Directed by Rob Marshall (Chicago), Returns stars Emily Blunt as Mary and takes place 25 years after the supernatural nanny (then played by Julie Andrews) dropped in on London’s Banks family. This time around, she finds that one of the children she used to care for, Michael (Ben Whishaw), is struggling to support his family after recently losing his wife. But he’s not doing so well and is on the verge of forfeiting his house if he can’t find a slip of paper that proves he owns shares in the bank that once employed his father.

Playing Michael’s children are Pixie Davies, Nathanael Saleh and Joel Dawson, who deserve special Oscars for appearing so enthralled by the boring tale unfolding around them.
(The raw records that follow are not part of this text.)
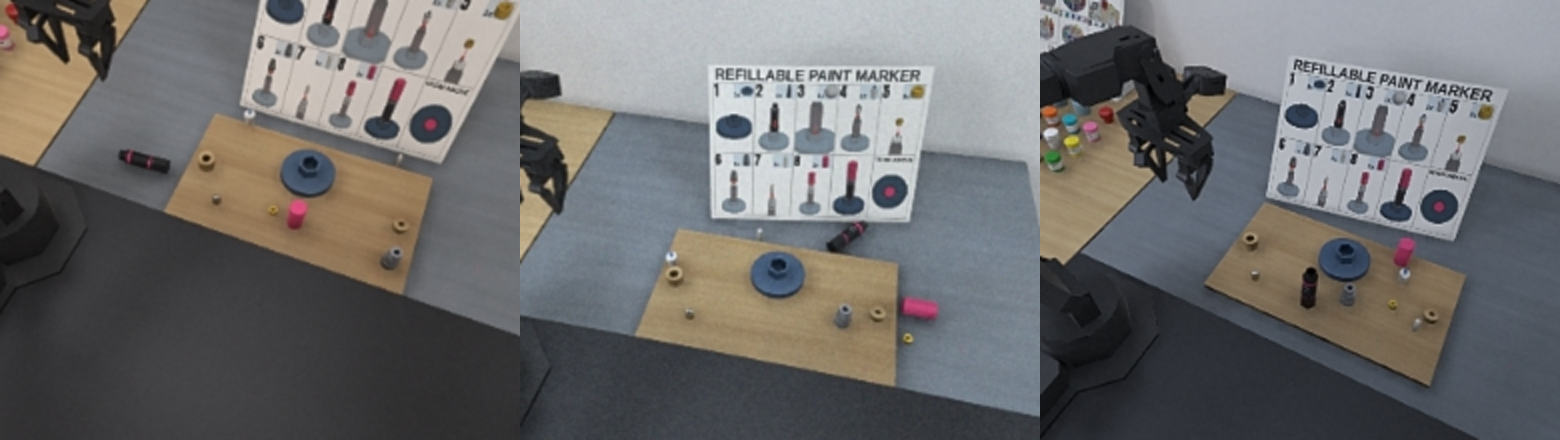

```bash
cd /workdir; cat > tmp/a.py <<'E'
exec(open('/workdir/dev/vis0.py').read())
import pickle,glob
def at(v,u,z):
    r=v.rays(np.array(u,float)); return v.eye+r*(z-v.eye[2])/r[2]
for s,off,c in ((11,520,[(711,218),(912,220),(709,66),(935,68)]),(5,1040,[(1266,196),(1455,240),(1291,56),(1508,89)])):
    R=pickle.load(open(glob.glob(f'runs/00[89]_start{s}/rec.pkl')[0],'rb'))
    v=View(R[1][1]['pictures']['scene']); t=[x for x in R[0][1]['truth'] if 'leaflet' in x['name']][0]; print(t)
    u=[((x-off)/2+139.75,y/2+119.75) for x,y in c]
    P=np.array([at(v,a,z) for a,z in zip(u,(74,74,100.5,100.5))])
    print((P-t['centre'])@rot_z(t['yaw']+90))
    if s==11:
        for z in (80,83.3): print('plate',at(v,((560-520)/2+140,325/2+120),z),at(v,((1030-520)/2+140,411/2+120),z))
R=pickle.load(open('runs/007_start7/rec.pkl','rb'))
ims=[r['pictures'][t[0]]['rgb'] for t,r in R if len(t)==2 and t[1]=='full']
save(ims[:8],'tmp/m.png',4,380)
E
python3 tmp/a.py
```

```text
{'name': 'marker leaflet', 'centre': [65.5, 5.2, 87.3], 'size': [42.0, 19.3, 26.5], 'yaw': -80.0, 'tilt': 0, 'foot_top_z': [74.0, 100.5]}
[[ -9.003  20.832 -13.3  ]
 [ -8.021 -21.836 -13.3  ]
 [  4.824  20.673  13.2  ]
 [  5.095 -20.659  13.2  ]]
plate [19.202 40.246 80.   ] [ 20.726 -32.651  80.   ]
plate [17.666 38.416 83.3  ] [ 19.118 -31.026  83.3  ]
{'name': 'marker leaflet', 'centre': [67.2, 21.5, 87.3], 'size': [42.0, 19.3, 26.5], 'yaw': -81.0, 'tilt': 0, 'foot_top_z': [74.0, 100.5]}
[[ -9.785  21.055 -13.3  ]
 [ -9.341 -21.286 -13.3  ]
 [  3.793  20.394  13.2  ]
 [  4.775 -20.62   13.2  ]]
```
Also featured are Emily Mortimer as Michael’s sister, Jane, and Hamilton’s Lin-Manuel Miranda as lamplighter Jack, playing the kind of blue-collar friend that Dick Van Dyke portrayed in the original.

Mary Poppins Returns tries hard to emulate Mary Poppins in other ways, going so far as to include song-and-dance numbers that call to mind the original’s biggest hits. The new songs are pretty, but they just don’t seem as catchy as classics like “A Spoonful of Sugar,” “Chim Chim Cher-ee,” “Feed the Birds” or the irresistible “Supercalifragilisticexpialidosious.”

An even more basic problem is that the sequel lacks the original’s heart. As the 2013 Disney flick Saving Mr. Banks pointed out, Mary’s ultimate goal was not to watch over the kids but to help their father see that his obsessive devotion to work was preventing him from enjoying life and being a loving parent.

In the new film, Mr. Banks’ son is already a loving parent, though one who is harried and grieving from his wife’s death. He needs to heal, but what he really needs is the aforementioned slip of paper. It’s not much to hang a tale on, especially when we suspect magical Mary could find it for him if she really wanted to.